Bill Baldridge said he admired his father for his honesty and integrity, and Cypert for his easy-going nature and knowledge of the word of God.

“He and I would sit and talk for hours about the Bible,” Baldridge said. “He was extremely gifted in ministry and very successful.

“Both of them have passed on.”

Baldridge said his long-term goal is to reach as many people as possible at his church, and his short-term goal is to spend time with all of his family members.

Beverly Baldridge described Bill as devoted, thankful, honest and godly.

“He’s been very proud of the [Searcy] Fire Department and all they’ve accomplished,” she said.

More than anything, Beverly said, she admires how Bill loves his family and takes on the roles of father and grandfather.

“Everybody knows Bill and I are best friends. We do everything together,” she said.

Eddie Hollis, battalion chief of the Searcy Fire Department, described Baldridge as a leader.

“He sees something that needs to be done and expects to see that it gets done,” Hollis said.

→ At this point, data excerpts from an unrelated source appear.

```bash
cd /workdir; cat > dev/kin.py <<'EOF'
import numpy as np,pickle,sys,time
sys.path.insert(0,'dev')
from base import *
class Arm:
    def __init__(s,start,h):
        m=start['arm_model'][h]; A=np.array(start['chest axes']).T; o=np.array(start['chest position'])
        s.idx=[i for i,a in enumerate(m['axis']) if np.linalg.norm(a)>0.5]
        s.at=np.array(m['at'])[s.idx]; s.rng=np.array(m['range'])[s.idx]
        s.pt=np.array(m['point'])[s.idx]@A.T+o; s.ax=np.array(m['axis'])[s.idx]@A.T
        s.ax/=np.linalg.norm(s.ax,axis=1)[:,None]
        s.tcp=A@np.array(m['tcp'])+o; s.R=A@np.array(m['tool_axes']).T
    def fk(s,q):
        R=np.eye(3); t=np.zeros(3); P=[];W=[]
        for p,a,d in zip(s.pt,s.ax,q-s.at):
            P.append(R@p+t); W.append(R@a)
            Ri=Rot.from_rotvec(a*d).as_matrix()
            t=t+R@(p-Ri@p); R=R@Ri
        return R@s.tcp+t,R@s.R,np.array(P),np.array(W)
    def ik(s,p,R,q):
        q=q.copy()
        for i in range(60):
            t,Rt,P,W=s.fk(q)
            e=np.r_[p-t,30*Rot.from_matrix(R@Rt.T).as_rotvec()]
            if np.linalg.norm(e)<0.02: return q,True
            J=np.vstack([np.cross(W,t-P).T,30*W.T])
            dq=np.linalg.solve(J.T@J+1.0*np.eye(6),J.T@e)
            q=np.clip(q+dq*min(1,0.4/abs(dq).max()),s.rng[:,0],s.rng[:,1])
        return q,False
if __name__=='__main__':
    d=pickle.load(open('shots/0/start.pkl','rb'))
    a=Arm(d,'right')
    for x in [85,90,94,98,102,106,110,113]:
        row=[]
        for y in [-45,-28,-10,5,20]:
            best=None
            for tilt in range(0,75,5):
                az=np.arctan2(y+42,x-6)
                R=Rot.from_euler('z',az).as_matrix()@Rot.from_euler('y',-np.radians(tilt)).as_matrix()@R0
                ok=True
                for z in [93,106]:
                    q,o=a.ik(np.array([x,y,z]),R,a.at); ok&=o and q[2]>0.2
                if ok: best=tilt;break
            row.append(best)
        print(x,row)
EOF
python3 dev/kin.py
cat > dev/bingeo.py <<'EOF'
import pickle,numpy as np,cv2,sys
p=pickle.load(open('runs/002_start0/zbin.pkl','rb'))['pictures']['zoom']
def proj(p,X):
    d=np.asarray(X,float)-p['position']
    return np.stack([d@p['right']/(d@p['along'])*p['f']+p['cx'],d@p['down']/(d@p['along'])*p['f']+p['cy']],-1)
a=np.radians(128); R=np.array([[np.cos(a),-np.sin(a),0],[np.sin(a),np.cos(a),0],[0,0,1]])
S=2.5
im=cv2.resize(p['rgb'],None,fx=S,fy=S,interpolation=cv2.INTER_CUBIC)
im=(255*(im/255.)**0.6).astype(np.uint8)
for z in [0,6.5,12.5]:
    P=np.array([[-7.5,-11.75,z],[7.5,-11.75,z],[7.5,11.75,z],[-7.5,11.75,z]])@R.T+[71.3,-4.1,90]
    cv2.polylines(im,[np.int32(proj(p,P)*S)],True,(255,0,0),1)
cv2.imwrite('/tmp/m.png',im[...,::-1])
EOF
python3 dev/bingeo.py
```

Hollis said Baldridge’s passion for the fire service was obvious, and he always kept the department up to date when it came to safety and new equipment.

Hollis said Baldridge’s love for his family is admirable.

Hollis said one thing he will miss about having Baldridge around at work is talking and connecting over life experiences and stories.

“One memorable experience was when our old central station that we shared with the municipal courts caught fire. It was a very long night. The fire was hard to control, driven by the wind that night in November,” Hollis said.

“We fought it hard and finally extinguished the fire. We experienced firsthand what it felt like to lose property to fire, like so many other fires that we have fought for our citizens here in Searcy,” he said.

Hollis said he hopes Baldridge enjoys his retirement, and he’s thankful for all that Baldridge has done for the Searcy Fire Department.

“The city of Searcy has given me a great opportunity and been good to me and my family,” Baldridge said. “I love Searcy, and I’ve been blessed to be here for 22 years. I look forward to many happy days ahead, and I wish all the guys at the Fire Department the best.

“If I had to pick any career right now if I were young again, I would go into the fire service again without a doubt. I love it and have loved it all my life.”